Offrire una fotografia reale della popolazione Rom in Italia e in Europa, dando spazio alla cultura romanì e ai giovani Rom impegnati nel miglioramento delle condizioni di vita delle proprie comunità, e’ l’obiettivo della campagna ROMAIDENTITY- IL MIO NOME E’ ROM promossa dalla ong Ricerca e Cooperazione insieme a Associazione Stampa Romana, Associazione Rom Sinti @ Politica, Università La Sapienza e altre associazioni e istituzioni di Italia, Romania e Spagna.

Alla conferenza pubblica “Conflitti, mass media e diritti” parteciperà l'attore Moni Ovadia, insieme a Paolo Butturini (Stampa Romana), Nazzareno Guarnieri (Associazione Rom Sinti @ Politica) e Natascia Palmieri (Ricerca e Cooperazione). Segurà lo spettacolo teatrale e, all'iniziativa, interverranno inoltre: Pietro Vulpiani (Unar – Ufficio Antidiscriminazioni Razziali) e Serena Tosi Combini (Fondazione Michelucci, Università di Verona) autrice del volume “La zingara rapitrice”.

sabato 2 marzo 2013

Un film e uno spettacolo teatrale per non dimenticare i BALCANI



Da poco uscito nelle sale cinematografiche italiane (recuperabile nelle rassegne, su Internet e in dvd) , Buon anno Sarajevo Djeca-Children of Sarajevo, questo il titolo originale - è l'opera seconda della regista bosniaca Aida Begić che, per questo film, ha ricevuto una menzione speciale nella sezione “Un certain regard” all'ultimo festival di Cannes.
Un'opera molto diversa dalla precedente, Neve in italiano, ambientata nella periferia -cupa e fredda - della città in cui vivono due fratelli, Rahima, 23 anni e Nedim, 14. Il ricordo della madre uccisa da un cecchino durante la guerra è ancora molto vivo negli occhi e nell'anima dei due ragazzi: ma, mentre Rahima ha trovato conforto (forse) nella religione islamica e nell'indossare il velo a protezione delle sue ferite, il fratello minore subisce la discriminazione per essere orfano in una società che non è ancora riuscita a trovare se stessa.
Un giorno Nedim danneggia l'I-phone di un compagno di scuola che è anche il figlio di un ministro e la scuola ingiunge a Rahima di rifondere il danno. Non riuscendo a trovare i soldi necessari, la ragazza danneggia l'auto del ministro in un parcheggio e da qui in poi i due protagonisti conosceranno, sempre più da vicino, la protervia e la corruzione dei ricchi e dei forti.
Rahima, da sempre coraggiosa nel far valere i propri diritti e nel proteggere il fratello, scoprirà anche alcuni lati della vita di Nedim che non conosceva e questo porta lo spettatore a intravedere nella quotidianità, nelle scelte e nei comportamenti di molti le tracce di una guerra che, a distanza di vent'anni, non è ancora finita; i segni di una mentalità criminale e di un malcostume che si è, ormai, infiltrato negli individui ...Ma il film lascia un piccolo spazio alla speranza di un miglioramento.
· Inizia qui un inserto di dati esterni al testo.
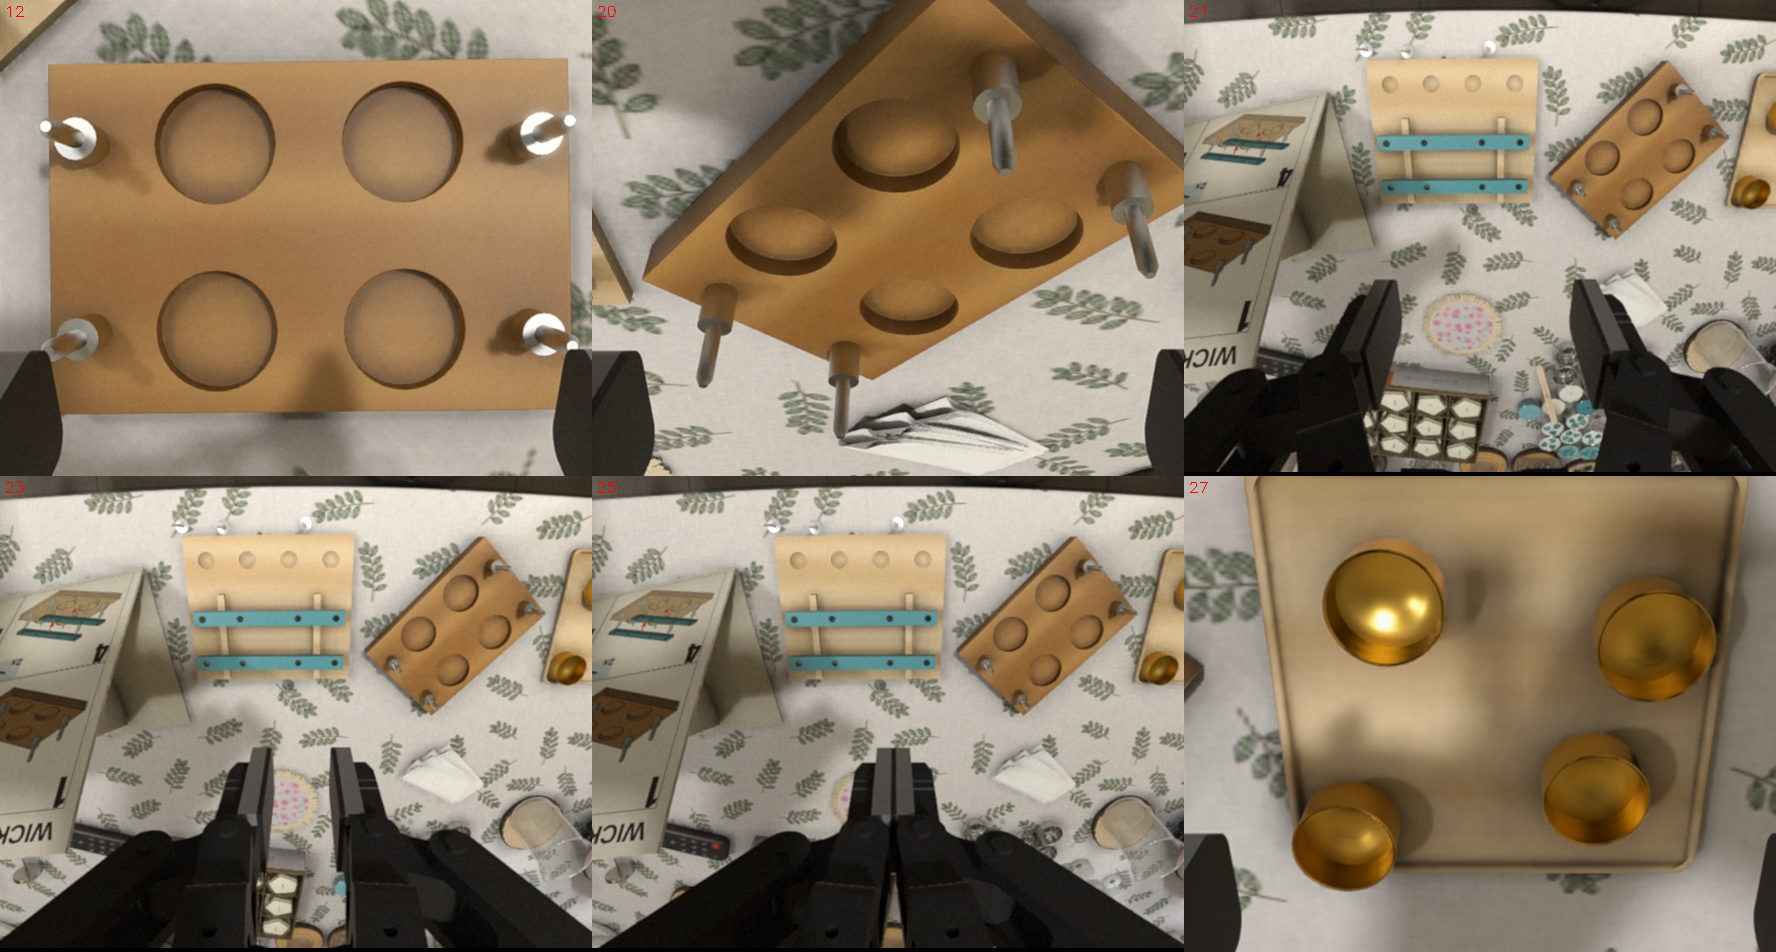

Ma non solo Cinema. Anche il Teatro vuole essere strumento di Memoria e di analisi. In tour, in Italia, lo spettacolo Balkan Burger – E' la storia di Razna che visse più volte, di Stefano Massini, un monologo affidato alla voce e all'interpretazione di Luisa Cattaneo, con il commento musicale dal vivo di Enrico Fink, sul palco con l'attrice.
Una molteplicità di voci che si intrecciano e di lingue (a partire dal titolo). Sì, perchè Razna è, in realtà, Roze figlia di un rabbino che imparerà litanie ortodosse, frequenterà un Pope, reciterà preghiere cattoliche e si confronterà con un imam.
Contaminazioni di generi – si ride e si piange durante lo spettacolo – e contaminazioni di religioni e di alfabeti al ritmo di una ballata kletzmer per un personaggio simbolico che cambia e che cerca la propria identità, in una Ex Jugoslavia ancora in cerca di equilibrio.

Balkan Burger è un magnifico pezzo di narrazione. E' una storia di morti e resurrezioni che si reitano nella vita di una singolare bambina segnata da un destino di paradossale santità, malgrado sé, il tutto raccontato con uno stile narrativo magistrale, tenuto su un registro ironico che mi sembra abbeverarsi allo humor della migliore letteratura yiddish e russa. ...Balkan Burger può essere letto come una parabola che denuncia la cieca ottusità del fanatismo travestito da religione...”

(Moni Ovadia, introduzione a Balkan Burge in “Quattro storie” di Stefano Massini, ed. Titvillus)

 

domenica 24 febbraio 2013

Madre dignità di Moni Ovadia

E' da poco uscito in libreria il nuovo libro di Moni Ovadia, dal titolo Madre dignità, edito da Einaudi, Stile libero.
Moni Ovadia, artista, cantante e interprete, attore, regista e capocomico, nato da una famiglia ebraico-sefardita in Bulgaria (ma che parla un milanese impeccabile, come lui stesso ama ripetere), declina il valore della dignità in ogni sua sfumatura e, dice, che appartiene a tutti, anche al peggior delinquente, il quale deve essere privato della libertà, ma non della propria dignità.
Madre dignità parla degli ultimi della Terra, dei poveri, dei diseredati, di tutti coloro i quali sono fuori dal mercato e dai diritti, ma che hanno un unico bene prezioso: quel valore che il rispetto per se stessi. La dignità, secondo Ovadia, è al fondamento dei diritti delle persone, altrimenti sarebbero (e sono) in balìa della schiavitù, della sopraffazione e del nichilismo.
Passando dall'analisi dei testi sacri, dei conflitti etnici, delle parole dei poeti fino ad arrivare alle storie quotidiane, l'autore dimostra come la dignità sia un valore universale che prescinde dalle origini, dall'etnie, dalle condizioni culturali e sociali perchè le domande che tutta l'umanità deve porsi sono semplicemente tre: Io dov'ero? Io cosa ho fatto? Qual è la mia responsabilità? Così la dignità (forse) è ancora salva.

La dignità umana è inviolabile ed è un valore che non ha prezzo. Non può esistere dignità sociale o collettiva senza dignità individuale della persona, così come non può esistere dignità della persona senza dignità sociale. La cosiddetta rivoluzione liberale, nel grembo delle sue derive mercantili, ha generato il più efficace e terrificante dei totalitarismi, e cioè il totalitarismo del denaro e del profitto, responsabile dei due più vasti e perduranti crimini della storia: il colonialismo e l'imperialismo. La micidiale deriva ideologica del sedicente liberismo ha fatto carne di porco della dignità della persona, nel suo aspetto individuale come in quello sociale, e i suoi sacerdoti si ingegnano cinicamente a persistere, giorno dopo giorno, in quest'opera nefasta”, dalla quarta di copertina.